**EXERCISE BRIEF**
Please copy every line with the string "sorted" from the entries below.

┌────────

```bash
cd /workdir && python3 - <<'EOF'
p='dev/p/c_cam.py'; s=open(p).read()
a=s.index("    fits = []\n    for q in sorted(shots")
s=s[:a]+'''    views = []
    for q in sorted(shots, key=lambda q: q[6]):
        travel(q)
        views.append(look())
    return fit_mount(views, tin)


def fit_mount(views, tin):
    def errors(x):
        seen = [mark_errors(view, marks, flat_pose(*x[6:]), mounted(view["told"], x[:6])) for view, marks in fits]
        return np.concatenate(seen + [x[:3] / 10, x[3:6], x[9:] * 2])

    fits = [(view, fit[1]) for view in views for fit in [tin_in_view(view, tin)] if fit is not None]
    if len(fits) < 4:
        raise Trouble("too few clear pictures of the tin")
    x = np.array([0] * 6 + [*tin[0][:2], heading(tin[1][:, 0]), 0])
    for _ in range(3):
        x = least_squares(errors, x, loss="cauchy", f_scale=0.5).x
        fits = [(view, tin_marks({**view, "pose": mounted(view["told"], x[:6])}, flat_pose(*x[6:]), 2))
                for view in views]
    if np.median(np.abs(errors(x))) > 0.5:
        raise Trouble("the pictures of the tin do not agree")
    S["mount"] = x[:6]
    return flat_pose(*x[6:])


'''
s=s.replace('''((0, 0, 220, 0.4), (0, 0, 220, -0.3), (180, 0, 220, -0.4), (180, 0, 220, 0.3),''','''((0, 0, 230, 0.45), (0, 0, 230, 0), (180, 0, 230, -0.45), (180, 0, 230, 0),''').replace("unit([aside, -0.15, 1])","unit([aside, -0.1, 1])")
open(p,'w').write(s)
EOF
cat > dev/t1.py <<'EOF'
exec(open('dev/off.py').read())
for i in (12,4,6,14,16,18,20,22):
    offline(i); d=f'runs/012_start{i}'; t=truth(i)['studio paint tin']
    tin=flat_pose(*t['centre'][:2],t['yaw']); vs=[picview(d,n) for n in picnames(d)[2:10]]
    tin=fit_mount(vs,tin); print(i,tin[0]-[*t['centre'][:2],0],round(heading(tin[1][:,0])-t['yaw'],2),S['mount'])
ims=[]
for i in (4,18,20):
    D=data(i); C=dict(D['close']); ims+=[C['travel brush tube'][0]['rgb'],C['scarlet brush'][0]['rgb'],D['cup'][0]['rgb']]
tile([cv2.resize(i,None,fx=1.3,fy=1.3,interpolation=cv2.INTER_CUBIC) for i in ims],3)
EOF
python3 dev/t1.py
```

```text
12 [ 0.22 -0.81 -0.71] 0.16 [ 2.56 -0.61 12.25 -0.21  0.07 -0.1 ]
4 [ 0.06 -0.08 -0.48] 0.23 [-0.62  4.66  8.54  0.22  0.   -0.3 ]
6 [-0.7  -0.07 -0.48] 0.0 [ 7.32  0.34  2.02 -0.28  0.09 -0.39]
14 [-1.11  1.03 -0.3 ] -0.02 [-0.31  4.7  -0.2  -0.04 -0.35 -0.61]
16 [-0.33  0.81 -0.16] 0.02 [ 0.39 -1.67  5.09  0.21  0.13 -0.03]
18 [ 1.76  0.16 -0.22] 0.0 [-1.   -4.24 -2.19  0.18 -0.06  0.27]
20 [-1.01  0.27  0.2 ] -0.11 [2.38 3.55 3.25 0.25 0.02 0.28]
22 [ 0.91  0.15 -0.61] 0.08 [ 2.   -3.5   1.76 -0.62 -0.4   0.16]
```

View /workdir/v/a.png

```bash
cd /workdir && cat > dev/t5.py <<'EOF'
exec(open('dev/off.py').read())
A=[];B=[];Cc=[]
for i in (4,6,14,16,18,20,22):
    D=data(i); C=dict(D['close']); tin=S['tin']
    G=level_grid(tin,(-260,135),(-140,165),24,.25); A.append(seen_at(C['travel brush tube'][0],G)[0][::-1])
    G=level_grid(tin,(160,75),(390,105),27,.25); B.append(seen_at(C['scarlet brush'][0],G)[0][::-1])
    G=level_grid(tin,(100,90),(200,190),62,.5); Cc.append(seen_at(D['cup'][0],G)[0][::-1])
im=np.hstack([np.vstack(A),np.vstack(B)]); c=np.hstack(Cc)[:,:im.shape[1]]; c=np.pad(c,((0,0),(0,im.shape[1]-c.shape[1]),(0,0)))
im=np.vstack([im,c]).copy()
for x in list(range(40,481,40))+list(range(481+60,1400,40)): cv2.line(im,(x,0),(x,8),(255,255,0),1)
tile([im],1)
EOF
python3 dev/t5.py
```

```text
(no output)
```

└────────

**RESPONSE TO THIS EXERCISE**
a=s.index("    fits = []\n    for q in sorted(shots")
    for q in sorted(shots, key=lambda q: q[6]):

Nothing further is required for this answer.